Dekalog VIII / Thou Shalt Not Bear False Witness - A dignified woman, now a professor of ethics, remembers that during the war she refused help to a young Jewish girl because this would have forced her to lie. She sought justification for her refusal in principles she applied strictly and interpreted very impersonally. This decision now casts a shadow on her entire life.
Dekalog IX / Thou Shalt Not Covet Thy Neighbor's Wife - The story of a married couple deprived of a satisfying sex life by the husband's illness. The truly destructive force in this relationship, however, proves to be jealousy.
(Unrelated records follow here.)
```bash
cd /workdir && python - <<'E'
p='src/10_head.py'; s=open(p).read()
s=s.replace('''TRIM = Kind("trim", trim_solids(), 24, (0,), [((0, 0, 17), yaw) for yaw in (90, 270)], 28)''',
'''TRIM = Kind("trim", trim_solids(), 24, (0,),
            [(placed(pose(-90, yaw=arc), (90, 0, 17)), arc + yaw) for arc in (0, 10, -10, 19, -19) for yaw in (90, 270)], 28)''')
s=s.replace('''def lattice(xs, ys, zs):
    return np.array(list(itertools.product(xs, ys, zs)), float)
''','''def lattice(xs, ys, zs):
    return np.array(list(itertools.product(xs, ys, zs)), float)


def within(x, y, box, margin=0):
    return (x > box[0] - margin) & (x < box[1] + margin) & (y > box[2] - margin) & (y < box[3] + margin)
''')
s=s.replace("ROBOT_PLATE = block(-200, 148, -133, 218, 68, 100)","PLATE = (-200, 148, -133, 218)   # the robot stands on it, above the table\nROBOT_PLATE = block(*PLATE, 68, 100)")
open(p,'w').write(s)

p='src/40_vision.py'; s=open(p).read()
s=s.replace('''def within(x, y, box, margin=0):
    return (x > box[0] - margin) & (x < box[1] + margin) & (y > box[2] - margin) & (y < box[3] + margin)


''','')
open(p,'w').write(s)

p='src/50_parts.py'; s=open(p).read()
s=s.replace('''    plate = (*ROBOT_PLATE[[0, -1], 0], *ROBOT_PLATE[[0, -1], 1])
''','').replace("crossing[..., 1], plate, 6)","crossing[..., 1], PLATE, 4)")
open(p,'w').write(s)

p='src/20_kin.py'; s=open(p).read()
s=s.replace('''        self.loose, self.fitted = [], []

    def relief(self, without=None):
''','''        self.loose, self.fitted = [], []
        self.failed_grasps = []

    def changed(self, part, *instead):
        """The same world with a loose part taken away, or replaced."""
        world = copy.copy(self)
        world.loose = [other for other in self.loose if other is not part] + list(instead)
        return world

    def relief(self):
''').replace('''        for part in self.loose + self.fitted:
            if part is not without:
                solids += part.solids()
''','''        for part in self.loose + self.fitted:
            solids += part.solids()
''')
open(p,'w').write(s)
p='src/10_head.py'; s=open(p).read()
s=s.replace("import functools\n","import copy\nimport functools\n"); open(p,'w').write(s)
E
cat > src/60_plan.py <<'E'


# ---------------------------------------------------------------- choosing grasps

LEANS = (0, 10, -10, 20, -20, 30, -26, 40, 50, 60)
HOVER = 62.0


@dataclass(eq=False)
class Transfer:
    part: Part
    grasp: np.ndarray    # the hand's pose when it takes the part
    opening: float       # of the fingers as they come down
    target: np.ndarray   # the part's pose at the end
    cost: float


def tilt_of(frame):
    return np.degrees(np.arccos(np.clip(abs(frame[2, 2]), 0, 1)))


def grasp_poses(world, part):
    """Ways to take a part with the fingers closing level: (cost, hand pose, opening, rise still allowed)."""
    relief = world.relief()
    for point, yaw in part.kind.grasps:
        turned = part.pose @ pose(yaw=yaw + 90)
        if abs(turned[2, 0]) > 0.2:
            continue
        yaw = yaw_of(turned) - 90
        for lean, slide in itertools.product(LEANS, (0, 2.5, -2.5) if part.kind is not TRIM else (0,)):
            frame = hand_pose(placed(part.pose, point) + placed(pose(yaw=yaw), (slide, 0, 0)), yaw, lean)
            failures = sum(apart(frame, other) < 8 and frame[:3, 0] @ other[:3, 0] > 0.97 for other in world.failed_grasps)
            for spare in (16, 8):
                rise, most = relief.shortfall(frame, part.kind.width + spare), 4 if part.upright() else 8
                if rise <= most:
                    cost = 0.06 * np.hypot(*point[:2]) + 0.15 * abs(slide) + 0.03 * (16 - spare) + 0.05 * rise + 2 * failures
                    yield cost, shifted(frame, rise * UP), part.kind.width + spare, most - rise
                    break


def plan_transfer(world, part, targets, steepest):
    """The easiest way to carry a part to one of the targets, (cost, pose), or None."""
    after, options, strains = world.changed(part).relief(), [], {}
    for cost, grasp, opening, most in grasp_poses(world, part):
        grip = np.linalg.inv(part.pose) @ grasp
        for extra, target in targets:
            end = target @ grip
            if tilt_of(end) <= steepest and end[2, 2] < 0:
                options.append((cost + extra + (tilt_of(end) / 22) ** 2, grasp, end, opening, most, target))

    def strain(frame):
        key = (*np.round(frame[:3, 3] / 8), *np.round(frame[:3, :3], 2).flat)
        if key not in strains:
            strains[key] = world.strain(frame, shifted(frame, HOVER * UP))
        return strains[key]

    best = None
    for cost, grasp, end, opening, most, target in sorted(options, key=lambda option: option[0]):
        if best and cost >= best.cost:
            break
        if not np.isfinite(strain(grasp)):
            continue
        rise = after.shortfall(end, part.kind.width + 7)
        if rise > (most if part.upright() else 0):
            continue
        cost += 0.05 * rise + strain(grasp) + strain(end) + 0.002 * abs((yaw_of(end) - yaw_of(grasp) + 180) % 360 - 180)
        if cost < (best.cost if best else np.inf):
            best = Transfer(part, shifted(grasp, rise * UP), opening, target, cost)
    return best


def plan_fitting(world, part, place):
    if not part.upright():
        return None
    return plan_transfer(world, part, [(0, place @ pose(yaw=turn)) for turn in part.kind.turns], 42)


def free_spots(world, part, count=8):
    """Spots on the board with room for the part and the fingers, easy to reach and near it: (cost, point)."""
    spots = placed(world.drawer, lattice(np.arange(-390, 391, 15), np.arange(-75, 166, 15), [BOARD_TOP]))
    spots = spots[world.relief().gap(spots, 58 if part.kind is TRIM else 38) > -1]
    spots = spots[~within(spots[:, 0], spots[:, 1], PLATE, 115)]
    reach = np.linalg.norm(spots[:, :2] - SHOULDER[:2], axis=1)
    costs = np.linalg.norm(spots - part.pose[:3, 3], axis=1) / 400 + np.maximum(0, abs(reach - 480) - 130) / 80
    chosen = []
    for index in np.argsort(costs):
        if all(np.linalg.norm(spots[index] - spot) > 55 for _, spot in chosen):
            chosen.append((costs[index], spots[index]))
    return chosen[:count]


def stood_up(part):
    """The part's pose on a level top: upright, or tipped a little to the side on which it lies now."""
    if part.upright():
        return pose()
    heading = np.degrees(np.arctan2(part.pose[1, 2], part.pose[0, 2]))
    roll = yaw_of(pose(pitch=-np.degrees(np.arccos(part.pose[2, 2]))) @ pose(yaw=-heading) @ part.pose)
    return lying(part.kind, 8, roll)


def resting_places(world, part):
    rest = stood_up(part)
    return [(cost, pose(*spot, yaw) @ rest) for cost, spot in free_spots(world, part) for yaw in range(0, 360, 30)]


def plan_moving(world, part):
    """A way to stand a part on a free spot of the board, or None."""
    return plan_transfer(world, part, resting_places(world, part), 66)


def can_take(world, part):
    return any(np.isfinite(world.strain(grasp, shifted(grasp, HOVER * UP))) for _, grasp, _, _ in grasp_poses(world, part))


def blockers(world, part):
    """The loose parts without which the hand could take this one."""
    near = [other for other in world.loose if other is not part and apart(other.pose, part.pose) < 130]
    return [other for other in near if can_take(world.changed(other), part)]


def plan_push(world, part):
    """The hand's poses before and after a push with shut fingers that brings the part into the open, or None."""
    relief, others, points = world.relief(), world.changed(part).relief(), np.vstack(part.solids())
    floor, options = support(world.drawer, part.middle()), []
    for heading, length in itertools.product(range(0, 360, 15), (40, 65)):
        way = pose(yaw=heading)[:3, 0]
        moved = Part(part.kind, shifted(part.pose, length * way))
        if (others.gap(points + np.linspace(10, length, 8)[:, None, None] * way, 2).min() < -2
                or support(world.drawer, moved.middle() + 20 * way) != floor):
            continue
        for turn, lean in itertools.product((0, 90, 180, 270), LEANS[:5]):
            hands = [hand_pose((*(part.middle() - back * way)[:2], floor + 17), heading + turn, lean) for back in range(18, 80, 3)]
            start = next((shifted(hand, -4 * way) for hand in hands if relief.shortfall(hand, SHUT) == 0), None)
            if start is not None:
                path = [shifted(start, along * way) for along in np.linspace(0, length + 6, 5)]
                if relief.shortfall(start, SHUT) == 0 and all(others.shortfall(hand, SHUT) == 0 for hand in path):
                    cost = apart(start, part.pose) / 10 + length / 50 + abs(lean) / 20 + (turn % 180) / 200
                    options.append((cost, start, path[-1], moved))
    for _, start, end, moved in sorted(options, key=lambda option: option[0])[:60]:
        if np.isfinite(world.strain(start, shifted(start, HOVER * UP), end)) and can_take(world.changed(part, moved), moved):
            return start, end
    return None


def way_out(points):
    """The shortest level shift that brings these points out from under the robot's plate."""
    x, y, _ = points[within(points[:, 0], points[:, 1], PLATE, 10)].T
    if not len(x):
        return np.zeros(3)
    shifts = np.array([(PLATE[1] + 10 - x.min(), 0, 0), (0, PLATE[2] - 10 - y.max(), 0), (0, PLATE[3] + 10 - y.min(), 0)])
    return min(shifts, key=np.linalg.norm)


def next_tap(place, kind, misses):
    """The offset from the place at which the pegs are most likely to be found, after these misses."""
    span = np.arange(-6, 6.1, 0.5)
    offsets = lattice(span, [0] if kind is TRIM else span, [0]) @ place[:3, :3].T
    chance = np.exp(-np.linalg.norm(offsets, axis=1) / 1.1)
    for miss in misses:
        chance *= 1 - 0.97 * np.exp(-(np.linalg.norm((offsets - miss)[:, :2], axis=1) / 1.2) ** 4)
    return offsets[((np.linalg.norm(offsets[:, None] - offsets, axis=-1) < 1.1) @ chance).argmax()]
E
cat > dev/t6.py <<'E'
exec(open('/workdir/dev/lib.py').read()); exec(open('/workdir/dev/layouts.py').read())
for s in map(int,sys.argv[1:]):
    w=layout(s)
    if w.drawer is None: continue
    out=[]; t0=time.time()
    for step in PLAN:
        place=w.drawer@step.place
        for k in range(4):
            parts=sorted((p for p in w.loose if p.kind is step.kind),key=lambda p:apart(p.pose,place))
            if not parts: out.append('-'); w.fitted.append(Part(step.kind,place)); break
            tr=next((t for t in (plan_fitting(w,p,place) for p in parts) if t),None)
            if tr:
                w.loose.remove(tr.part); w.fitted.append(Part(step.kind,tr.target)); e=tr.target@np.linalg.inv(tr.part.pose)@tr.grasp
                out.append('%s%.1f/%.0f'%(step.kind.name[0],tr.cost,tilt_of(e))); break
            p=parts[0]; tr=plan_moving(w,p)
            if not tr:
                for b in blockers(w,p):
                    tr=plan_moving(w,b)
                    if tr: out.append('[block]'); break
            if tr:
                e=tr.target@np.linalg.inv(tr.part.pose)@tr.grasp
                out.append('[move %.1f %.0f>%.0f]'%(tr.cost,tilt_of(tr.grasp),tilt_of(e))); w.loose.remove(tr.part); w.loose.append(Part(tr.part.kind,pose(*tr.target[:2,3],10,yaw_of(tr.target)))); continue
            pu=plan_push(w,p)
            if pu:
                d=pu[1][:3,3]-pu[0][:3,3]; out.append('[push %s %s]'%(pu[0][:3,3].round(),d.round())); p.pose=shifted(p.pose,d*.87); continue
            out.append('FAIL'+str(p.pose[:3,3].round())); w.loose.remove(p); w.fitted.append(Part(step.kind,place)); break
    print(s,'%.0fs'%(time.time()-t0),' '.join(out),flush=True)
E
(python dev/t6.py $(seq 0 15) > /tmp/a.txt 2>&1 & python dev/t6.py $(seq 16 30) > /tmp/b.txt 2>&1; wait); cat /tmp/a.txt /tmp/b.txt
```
Dekalog X / Thou Shalt Not Covet Thy Neighbor's Goods - Two brothers inherit a valuable stamp collection from their father. They develop a passion for it when they learn its value. They subsequently embark on a quest aimed at adding the one stamp that would make the collection complete. Willing to do anything to acquire it, one of them sacrifices a kidney to finally obtain the stamp. When the entire collection is subsequently stolen, the absurdity of their situation and behavior is revealed to them.
- 1991 The Double Life of Veronique (screenplay with Krzysztof Piesiewicz) - Two identical young women, named the same and similarly sensitive, live in parallel in two different countries. The psychological link between them is strong, though they do not know each other and only have an intuition of their relationship. The one living in Poland is a singer. When she dies of overexertion during a concert, the second, living in France, abandons her efforts to become a musician on impulse.
- 1993 Three Colors: Blue (screenplay with Krzysztof Piesiewicz). Julie loses her husband and little daughter in an automobile accident. She proves incapable of finding another purpose in life; she is free and can elect to do anything, but the blow of her family's death renders her incapable of finding the strength to take advantage of her freedom.
- 1994 Three Colors: White (screenplay with Krzysztof Piesiewicz) - An attractive French woman abandons her husband, a dull Polish émigré hair stylist. She clearly feels far superior to him. The desperate Pole, however, proves surprisingly cunning. He plans his revenge to prove his value to her, regain her admiration and perhaps even her love. Kieślowski frequently underlined that in this film he approached comedy in a manner highly atypical of his work.
- 1994 Three Colors: Red (screenplay with Krzysztof Piesiewicz) - This film full of symbols and signs centers on people searching for their 'other halves'. The story is designed to persuade viewers that ideal pairs of this kind have been programmed by fate, yet their 'halves' might pass each other in time and space without ever coming together. Therefore, in order to avoid losing our opportunity at bliss, we should carefully read the coded signs that appear before us.
Other work:
Krzysztof Kieślowski also directed a number of television theatre productions, including License for a Culling (based on the writings of Zofia Posmysz, 1972), Checking the King (based on Stefan Zweig's A Chess Novella 1973), The Card Index (a play by Tadeusz Różewicz, 1976) and Two on a Swing (a play by William Gibson, 1976).
Several films have been made based on Kieślowski's screenplays. In 2000 Polish actor Jerzy Stuhr made A Big Animal. In 2001, German director Tom Tykwer's feature Heaven, produced in Germany and Italy, was based on Kieślowski's and Piesiewicz's screenplay Paradise.
A number of documentaries have been made about Krzysztof Kieślowski. These include Krzysztof Wierzbicki's I'm so-so (1995) and Kieślowski and His Camera Buff (1999), Dominique Rabourdin's A Cinema Lesson (1996) and Mikołaj Jazdon's The Last Meeting with Krzysztof Kieślowski (1996).
Author: Ewa Nawój and Jan Strękowski, May 2004, edited by Marta Jazowska August 2012, last revised January 2016.